“¿Qué hace un chico como tú en un sitio como éste?”
Soy el segundo de tres hermanos, hijos queridísimos de unos padres que son una bendición, y que nos enseñaron desde muy niños el amor a Dios y al prójimo.
La presencia de mi tío abuelo José Manuel y mi tío Jacinto, sacerdotes ambos, me daba una mirada singular sobre esta vocación. Yo veía que mis tíos eran cariñosos con todos, que jugaban con nosotros hasta rendirlos, gastaban bromas, contaban chistes y anécdotas interminables, rezaban con todos y a solas. Con el tiempo me di cuenta de que este trato estrecho y tan natural no era habitual para el resto de mis amigos. Dos recuerdos guardo como un tesoro de la figura del sacerdote en mi niñez, dos imágenes que provocan una inmensa atracción hacia la vocación sacerdotal: el sacerdote de mi parroquia durante la consagración y mi tío Jacinto rodeado de jóvenes en la parroquia.
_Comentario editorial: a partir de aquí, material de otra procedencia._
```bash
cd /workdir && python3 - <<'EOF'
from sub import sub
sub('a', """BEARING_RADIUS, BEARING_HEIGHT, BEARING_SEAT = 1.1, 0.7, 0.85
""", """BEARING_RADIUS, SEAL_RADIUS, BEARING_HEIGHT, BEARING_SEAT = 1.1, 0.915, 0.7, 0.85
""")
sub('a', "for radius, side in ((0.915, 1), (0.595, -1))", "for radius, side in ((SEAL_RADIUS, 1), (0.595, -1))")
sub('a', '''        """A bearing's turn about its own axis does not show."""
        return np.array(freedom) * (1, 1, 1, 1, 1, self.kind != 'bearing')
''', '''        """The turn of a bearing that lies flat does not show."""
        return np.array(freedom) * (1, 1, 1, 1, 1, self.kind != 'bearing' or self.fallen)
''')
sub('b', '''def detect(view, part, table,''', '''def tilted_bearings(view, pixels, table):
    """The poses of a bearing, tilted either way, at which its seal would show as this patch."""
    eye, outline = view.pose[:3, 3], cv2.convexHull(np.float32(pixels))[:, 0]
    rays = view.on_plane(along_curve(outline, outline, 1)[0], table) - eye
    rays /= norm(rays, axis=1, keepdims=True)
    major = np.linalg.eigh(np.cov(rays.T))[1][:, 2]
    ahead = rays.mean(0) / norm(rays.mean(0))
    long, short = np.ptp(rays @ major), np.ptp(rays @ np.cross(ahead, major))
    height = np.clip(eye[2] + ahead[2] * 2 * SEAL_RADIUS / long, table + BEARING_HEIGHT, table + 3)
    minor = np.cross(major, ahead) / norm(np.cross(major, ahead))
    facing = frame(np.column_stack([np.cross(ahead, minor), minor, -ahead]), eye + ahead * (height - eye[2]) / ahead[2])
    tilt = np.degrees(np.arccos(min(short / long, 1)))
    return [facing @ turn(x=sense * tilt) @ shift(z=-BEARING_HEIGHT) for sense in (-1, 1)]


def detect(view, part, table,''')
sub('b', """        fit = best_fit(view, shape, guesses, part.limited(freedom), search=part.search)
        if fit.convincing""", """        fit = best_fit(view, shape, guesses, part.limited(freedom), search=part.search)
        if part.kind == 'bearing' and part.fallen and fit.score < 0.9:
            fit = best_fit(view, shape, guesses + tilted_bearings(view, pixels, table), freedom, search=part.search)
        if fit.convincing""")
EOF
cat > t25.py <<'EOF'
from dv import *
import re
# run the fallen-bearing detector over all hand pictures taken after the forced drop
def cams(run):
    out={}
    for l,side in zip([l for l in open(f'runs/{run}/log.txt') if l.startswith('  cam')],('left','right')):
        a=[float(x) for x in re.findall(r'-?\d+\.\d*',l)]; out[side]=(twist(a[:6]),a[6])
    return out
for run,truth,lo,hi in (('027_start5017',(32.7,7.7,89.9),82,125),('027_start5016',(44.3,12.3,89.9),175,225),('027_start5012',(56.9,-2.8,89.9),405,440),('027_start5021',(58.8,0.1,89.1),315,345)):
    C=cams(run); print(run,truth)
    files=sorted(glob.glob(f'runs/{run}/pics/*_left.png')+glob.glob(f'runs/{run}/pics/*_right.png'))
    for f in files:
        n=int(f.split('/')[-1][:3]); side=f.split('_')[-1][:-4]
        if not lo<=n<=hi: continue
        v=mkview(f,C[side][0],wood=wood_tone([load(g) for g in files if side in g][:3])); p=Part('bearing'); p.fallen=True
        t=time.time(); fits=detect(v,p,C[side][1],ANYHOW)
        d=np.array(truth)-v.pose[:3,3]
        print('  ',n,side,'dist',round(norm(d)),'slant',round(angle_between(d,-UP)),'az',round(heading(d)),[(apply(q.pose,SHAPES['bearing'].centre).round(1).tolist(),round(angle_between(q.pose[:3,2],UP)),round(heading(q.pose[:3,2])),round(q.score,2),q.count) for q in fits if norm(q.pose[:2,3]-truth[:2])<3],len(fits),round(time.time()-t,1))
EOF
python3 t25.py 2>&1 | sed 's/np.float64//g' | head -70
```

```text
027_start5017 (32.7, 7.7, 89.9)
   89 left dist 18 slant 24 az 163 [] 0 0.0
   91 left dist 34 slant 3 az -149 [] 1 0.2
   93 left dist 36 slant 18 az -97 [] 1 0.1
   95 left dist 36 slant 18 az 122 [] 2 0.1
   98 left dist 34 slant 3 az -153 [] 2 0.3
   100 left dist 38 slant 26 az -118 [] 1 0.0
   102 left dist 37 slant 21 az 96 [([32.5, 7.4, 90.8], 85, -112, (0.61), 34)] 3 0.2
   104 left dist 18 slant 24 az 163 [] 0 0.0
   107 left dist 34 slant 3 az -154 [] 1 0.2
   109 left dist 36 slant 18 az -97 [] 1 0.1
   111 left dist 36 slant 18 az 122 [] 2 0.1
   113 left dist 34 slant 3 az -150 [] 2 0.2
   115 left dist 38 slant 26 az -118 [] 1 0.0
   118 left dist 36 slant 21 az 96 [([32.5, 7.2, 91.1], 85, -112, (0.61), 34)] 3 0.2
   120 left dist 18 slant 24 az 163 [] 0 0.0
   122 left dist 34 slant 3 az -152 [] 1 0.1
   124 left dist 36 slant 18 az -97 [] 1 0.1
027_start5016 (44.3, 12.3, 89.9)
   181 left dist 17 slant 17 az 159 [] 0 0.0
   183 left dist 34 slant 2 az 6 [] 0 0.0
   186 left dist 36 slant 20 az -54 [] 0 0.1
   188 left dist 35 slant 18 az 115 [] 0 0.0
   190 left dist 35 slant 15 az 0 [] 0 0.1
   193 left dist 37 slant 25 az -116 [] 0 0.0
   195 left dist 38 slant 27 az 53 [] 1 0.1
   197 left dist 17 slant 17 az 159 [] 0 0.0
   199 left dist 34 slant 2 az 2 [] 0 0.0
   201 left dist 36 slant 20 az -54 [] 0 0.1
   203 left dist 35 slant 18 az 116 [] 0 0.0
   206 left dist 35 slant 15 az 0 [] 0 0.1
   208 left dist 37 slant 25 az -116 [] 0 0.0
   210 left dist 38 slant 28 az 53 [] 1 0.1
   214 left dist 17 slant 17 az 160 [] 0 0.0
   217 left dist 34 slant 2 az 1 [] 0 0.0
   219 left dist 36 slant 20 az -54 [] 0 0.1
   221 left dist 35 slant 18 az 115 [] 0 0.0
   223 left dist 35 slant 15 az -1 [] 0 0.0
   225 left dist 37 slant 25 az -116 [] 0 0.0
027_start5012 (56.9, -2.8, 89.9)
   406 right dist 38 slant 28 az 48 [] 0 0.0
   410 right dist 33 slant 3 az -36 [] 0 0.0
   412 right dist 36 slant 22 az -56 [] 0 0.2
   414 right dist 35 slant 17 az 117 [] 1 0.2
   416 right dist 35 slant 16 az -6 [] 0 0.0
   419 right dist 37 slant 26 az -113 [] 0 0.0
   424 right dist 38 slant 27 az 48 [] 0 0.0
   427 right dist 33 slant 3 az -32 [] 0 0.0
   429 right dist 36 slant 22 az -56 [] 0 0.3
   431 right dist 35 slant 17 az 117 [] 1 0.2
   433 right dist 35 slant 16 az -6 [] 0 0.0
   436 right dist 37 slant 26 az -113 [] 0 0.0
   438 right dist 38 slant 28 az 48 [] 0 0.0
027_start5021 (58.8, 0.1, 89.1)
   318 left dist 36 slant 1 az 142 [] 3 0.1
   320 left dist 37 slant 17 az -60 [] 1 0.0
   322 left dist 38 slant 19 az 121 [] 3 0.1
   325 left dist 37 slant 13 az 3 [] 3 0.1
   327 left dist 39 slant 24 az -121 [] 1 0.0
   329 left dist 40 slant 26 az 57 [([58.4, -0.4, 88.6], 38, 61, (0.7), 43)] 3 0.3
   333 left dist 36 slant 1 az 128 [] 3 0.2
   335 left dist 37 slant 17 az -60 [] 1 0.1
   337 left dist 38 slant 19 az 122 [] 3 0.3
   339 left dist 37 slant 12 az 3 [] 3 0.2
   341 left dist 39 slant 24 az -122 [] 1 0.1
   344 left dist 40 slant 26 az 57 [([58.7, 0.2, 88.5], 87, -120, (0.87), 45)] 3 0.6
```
No recuerdo a qué edad, comencé a decir que quería ser sacerdote. Cada vez que en el colegio el maestro preguntaba qué queríamos ser de mayores, mis amigos contestaban: futbolista, médico, bombero, policía… Yo dentro de mí decía: “yo también quiero ser futbolista, médico, etc.” Pero al llegar mi turno de contestar, nacía la respuesta de forma espontanea: “yo quiero ser cura”. Así me quedé con el apodo de Fran “el curilla” entre mis compañeros.
Mis padres, mi familia, no hicieron problema y ni alarde de la expresión de mi deseo. A la edad de doce años una tarde mi padre comenzó a hablar conmigo sobre la vocación. Aquella charla terminó con estas palabras de mi padre: “no basta que tú quieras ser cura, tiene que querer Dios que seas cura, y existe un lugar en que te pueden ayudar a saber si Dios lo quiere, se llama Seminario Menor. ¿Quieres que vayamos?”.
Al viernes siguiente por la tarde mi padre me acompañó al Seminario Conciliar, un edificio muy bonito externamente; al entrar, por las grandes dimensiones y la poca luz que había, resultaba un poco tétrico. Enseguida llegó un sacerdote con una enorme sonrisa, la que se te queda cuando te han contado un buen chiste y lo sigues rumiando a solas, se llamaba Julián. Hechas las presentaciones, me invitó a la reunión que tenían a continuación, y durante el trayecto, recorriendo pasillos y recovecos, Don Julián me espetó la pregunta siguiente: “¿Qué hace un chico como tú en un sitio como éste?” La pregunta de mi vida, pero formulada de otra forma. “Que quiero ser cura”, contesté rotundo, “mi padre me ha dicho que me ayudaréis a saber si Dios lo quiere”. Él me contestó con una frase enigmática que me enganchó: “Dios siempre quiere lo mejor para nosotros”. Aquella primera reunión fue un descubrimiento del don de la oración en común: escuchar el recitado de los salmos de vísperas como una sola voz, poniendo atención a lo que se decía, me abrió la puerta a una experiencia nueva de la iglesia.
Pero lo más impresionante viene pocos meses después, durante el campamento de verano del Seminario Menor de Madrid en Vinuesa (Soria). Quince días de oración, celebración de la eucaristía, catequesis, interminables marchas por la montaña, juegos, tareas desconocidas para un chico de doce años como ayudar a preparar el desayuno para todos, sin se quemen las tostadas de pan y el cacao, fregar cacerolas más grandes que yo, limpiar las letrinas, etc. En esos días comencé a experimentar que era inmensamente feliz sin depender de que yo tuviera que hacer lo que me gustaba. Se me estaba regalando una alegría inmerecida y no buscada. Era como la curación del ciego de nacimiento narrada en el evangelio “…lo único que sé es que antes no veía y ahora veo…” (Jn 9, 25). Era tan evidente este don, que uno de los seminaristas mayores que nos ayudaban, Enrique Bicand, el último día, en la fiesta final del campamento, nos puso un apodo cariñoso a cada uno, el mío fue “ía sonrisa permanente”. En esos días Dios me hablaba con una claridad meridiana. Allí escuché en la intimidad de la oración cómo el Señor me desvelaba la famosa frase de D. Julián; era el mismo Cristo que me decía: “Fran te quiero. Te quiero feliz, por eso te quiero sacerdote”. Desde entonces decir a Dios sí cada día ha sido la constatación de que Él cumple su deseo.
Lo digo a voz en grito: ¡Cada día soy más feliz! ¡Cada día Dios me hace feliz! ¡Me ha hecho sacerdote para ser feliz!